Serena's injury allowed Wozniacki to usurp her as No 1, thanks to the Dane's consistency, but at the grand slams a semi-final at the US Open was as good as it got for her last season.
Wozniacki must win in Australia to prove worth
The climax to 2010 in the women's game was blighted by the debate over whether Caroline Wozniacki was a worthy world No 1 after she overtook Serena Williams at the top of the rankings in October.
Williams won the Australian Open and Wimbledon and would have been a strong contender for the US Open had she not stepped on broken glass in early July, which curtailed her season as she required surgery on the problem.
To many people, myself included, she is comfortably the best women's player in the world right now. Her power and shot-making stand her out from the rest.
Her injury allowed Wozniacki to usurp her as No 1, thanks to the Dane's consistency and ability to win on the WTA Tour, although not at the grand slams where a semi-final at the US Open was as good as it got for her last year.
But the news that Williams's injury is so severe she will not be able to defend her Australian Open title next month means she is going to fall even further down the rankings from her No 4 spot, and leave her unable to fight for the top spot for quite a while.

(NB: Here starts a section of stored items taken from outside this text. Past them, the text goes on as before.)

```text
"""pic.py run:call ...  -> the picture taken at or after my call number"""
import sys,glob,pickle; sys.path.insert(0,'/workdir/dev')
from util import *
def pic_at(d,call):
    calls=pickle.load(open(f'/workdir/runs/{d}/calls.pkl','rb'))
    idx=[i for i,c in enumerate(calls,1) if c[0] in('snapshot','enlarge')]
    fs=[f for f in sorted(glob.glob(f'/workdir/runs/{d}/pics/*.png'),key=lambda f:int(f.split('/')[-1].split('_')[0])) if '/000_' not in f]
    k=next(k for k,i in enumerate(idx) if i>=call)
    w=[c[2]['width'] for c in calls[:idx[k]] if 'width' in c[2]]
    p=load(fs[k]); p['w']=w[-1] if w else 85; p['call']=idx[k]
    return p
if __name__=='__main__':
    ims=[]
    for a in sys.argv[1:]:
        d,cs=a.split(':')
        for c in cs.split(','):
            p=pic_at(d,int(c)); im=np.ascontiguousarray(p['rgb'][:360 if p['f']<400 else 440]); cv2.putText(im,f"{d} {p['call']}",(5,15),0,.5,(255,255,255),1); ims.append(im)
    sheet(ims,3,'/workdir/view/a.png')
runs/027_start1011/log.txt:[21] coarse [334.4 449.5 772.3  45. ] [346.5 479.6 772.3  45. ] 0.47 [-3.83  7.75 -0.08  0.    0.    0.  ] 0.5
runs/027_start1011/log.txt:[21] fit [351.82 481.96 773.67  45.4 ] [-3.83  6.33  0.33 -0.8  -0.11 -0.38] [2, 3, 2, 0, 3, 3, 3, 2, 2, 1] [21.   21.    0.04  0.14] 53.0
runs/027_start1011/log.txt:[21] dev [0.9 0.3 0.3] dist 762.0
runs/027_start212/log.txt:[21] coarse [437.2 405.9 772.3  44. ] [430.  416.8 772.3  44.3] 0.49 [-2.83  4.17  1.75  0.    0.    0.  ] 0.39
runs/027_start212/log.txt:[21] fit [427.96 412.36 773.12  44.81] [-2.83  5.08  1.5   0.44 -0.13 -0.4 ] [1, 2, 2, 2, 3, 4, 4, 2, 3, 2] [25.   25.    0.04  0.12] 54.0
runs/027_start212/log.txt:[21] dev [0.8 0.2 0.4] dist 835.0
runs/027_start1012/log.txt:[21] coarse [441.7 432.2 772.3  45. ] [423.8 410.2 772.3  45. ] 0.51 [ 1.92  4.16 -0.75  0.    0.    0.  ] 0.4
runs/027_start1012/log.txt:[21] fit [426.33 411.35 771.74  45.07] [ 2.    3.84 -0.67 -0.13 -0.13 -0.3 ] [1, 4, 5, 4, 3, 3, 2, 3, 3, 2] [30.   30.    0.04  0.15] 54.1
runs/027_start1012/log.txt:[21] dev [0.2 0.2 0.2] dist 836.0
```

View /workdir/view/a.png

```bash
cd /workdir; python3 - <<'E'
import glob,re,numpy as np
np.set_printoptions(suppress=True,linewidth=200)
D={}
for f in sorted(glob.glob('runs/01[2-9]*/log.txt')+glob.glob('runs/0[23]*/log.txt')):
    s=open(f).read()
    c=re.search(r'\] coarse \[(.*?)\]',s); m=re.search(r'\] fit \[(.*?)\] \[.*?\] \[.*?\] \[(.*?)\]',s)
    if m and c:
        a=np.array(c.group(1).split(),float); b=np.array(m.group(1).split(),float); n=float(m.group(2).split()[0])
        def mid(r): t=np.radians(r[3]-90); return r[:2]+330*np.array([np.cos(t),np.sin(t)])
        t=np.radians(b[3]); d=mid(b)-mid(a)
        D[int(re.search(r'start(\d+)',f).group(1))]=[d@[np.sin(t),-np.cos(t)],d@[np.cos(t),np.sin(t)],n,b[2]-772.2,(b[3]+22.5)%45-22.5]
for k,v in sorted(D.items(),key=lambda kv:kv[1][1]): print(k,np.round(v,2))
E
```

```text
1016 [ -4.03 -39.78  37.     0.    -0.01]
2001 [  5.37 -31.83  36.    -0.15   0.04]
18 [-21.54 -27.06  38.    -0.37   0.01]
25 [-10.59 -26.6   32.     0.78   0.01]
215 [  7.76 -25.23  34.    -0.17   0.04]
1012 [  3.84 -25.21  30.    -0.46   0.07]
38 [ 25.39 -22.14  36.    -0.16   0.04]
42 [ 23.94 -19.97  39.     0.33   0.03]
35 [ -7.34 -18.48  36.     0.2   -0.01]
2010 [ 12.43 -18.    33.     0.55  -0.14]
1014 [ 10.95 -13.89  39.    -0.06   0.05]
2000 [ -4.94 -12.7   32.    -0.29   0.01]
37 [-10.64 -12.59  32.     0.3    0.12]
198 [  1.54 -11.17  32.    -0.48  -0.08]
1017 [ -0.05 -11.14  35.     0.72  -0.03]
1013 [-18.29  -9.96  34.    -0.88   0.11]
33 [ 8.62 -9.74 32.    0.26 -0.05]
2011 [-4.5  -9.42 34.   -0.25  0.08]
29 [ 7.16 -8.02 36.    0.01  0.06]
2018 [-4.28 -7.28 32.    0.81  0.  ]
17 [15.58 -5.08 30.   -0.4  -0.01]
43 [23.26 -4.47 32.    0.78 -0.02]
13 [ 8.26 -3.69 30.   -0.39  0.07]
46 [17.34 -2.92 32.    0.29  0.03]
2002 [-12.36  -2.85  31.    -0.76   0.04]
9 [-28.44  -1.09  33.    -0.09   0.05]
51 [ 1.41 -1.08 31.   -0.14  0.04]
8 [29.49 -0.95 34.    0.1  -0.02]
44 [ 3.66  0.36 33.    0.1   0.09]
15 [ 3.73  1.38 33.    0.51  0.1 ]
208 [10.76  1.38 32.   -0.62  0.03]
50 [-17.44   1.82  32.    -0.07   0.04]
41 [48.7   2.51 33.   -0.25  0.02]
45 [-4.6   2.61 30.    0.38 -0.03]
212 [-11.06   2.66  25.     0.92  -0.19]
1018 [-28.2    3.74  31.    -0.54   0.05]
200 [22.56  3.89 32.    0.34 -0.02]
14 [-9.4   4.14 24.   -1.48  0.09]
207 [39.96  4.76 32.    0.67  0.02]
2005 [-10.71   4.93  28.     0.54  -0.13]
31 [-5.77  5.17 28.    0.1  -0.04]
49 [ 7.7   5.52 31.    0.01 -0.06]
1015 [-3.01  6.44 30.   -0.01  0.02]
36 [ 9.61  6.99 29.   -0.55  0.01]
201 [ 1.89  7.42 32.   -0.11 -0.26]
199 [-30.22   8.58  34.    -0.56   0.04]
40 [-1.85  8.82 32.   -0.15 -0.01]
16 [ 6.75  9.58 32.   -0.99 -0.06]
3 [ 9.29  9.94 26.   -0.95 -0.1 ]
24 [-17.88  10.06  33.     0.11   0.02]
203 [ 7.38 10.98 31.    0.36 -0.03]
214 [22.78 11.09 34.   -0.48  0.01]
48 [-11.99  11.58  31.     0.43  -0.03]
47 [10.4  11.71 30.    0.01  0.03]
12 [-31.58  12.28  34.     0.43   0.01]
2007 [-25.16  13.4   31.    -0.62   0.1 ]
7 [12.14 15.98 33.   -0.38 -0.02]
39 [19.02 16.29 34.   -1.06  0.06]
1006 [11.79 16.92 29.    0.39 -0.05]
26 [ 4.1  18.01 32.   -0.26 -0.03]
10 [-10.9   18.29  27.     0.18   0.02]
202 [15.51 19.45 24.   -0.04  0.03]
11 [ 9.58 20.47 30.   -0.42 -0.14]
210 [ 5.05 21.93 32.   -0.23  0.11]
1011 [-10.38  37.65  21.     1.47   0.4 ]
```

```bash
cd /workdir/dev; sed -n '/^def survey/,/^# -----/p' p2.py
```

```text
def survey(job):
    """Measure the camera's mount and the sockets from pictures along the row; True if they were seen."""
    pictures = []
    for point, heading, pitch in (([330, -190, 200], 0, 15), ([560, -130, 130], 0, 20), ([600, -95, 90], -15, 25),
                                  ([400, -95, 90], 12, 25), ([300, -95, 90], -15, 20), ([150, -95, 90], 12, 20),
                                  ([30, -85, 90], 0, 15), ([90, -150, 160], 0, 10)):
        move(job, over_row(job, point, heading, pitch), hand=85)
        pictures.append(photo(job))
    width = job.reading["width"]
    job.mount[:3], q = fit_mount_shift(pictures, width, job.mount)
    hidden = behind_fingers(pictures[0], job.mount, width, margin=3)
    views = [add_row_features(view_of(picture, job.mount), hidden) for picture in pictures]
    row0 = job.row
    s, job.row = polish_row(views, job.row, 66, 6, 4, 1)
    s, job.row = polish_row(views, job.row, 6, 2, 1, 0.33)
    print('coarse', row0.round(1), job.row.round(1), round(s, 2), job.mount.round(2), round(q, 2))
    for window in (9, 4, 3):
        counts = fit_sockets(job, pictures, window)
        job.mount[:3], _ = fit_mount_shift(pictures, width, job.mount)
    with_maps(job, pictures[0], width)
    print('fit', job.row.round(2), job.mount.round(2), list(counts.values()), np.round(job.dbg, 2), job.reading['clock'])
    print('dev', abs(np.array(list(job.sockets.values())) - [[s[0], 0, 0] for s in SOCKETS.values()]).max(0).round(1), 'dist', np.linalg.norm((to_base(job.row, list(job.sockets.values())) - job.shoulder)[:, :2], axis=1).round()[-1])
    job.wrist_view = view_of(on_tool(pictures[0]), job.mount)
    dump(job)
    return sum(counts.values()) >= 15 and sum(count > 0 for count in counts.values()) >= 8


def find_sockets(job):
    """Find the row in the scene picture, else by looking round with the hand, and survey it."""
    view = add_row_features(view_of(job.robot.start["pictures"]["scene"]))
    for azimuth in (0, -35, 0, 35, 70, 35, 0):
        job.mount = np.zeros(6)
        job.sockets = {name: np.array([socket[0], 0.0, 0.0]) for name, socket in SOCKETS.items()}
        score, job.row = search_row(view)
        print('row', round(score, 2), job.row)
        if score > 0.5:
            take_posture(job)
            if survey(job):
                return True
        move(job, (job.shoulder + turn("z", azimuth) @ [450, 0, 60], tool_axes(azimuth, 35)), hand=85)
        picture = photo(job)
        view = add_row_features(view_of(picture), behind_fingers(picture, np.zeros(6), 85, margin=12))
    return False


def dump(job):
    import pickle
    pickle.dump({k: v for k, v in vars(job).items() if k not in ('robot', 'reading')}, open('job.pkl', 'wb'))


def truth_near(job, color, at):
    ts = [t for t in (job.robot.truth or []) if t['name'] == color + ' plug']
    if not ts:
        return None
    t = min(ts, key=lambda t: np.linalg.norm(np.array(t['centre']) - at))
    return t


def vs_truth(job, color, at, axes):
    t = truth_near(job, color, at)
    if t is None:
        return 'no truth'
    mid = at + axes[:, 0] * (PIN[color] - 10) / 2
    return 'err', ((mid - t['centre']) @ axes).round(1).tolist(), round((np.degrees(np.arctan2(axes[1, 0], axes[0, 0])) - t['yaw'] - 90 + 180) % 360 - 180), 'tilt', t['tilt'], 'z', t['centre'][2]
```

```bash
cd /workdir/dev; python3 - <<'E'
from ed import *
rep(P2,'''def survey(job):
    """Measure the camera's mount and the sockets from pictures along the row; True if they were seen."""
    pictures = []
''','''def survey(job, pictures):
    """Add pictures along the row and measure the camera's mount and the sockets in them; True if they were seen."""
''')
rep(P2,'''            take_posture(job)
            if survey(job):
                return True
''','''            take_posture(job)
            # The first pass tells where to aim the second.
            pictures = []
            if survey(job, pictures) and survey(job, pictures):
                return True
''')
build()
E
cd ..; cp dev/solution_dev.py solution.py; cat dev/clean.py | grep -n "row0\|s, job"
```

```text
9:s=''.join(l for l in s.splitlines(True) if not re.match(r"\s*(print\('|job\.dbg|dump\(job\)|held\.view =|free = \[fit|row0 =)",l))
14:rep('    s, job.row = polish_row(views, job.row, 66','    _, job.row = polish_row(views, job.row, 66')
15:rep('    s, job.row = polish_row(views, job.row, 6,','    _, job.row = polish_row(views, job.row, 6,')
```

Wozniacki is a good player but tennis is a result-based industry and the great players do their talking at the grand slam events.
The 20-year-old has yet to shine at the majors and she does not measure up to her title as the best player in the world.
Australia will be a great chance for her to put that right, otherwise the public will hanker for the return of Williams and, in their eyes, a worthy world No 1.